О русском русле. Дитя, это проще. Русская я только через стихию слова. Разве есть русские (французские, немецкие, еврейские и пр.) чувства? Просторы? Но они были и у Атиллы, есть и в прериях. Есть чувства временные (национальные, классовые), вне-временные (божественные: человеческие) и до-временные (стихийные). Живу вторыми и третьими. Но дать голую душу — без тела — нельзя, особенно в большой вещи. Национальность — тело, т. е. опять одежда. Прочтите Ц<арь->Девицу — настаиваю. Где суть?

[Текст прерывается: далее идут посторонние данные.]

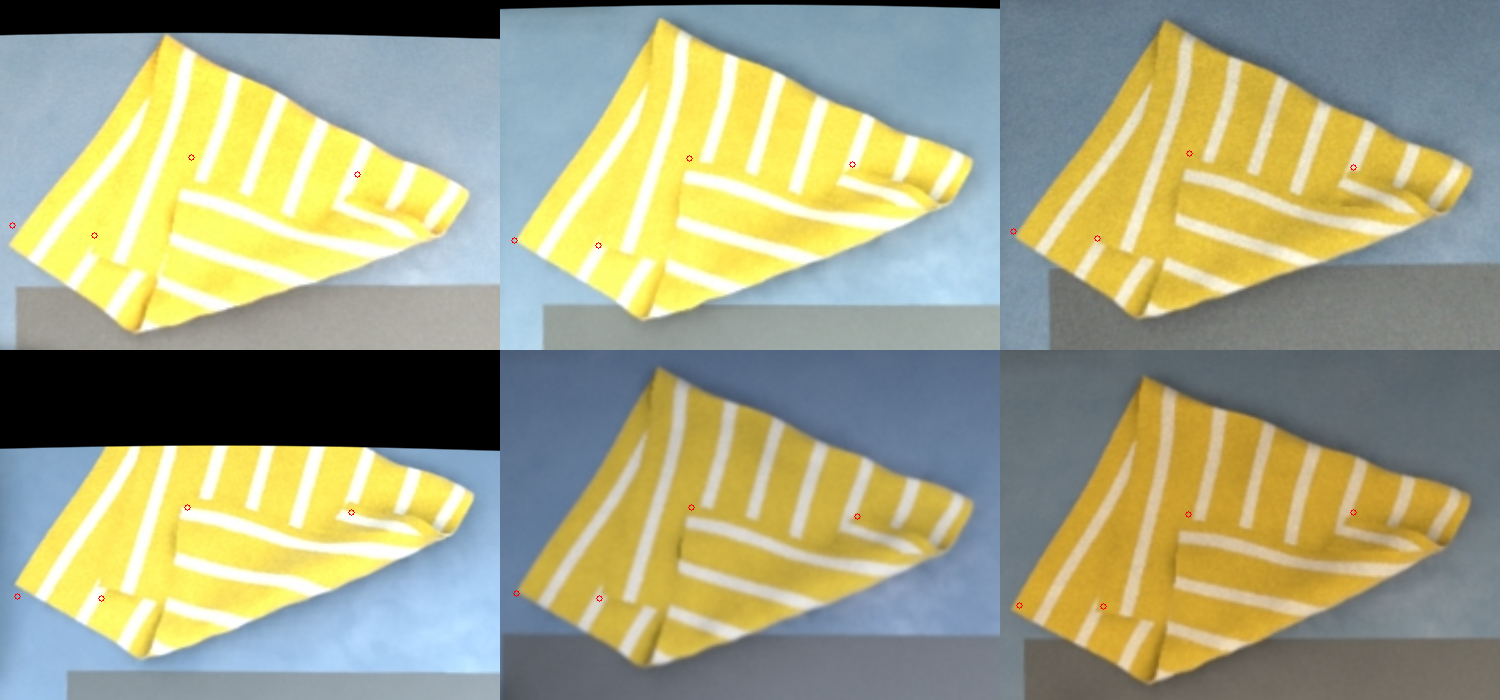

Да в ней, да в нем, да в мачехе, да в трагедии разминовений: ведь все любови — мимо: «Ein Jüngling liebt ein Mädchen» [181]. Да мой Jüngling никого не любит, я только таких и люблю, он любит гусли, он брат молодому Давиду и еще больше — Ипполиту. Вы думаете — я так же не могла написать Федру? Но и Греция и Россия — тело, т. е. одежда, Вы не любите одежды — согласна — сдерите ее и увидите суть. Это (в Ц<арь->Д<евице>) сделал пока один Борис Пастернак. — «На Вашу вещь не польстится иностранец, в ней ни опашней, ни душегреек, ничего русско-оперного, в ней человеческая душа, это иностранцу не нужно».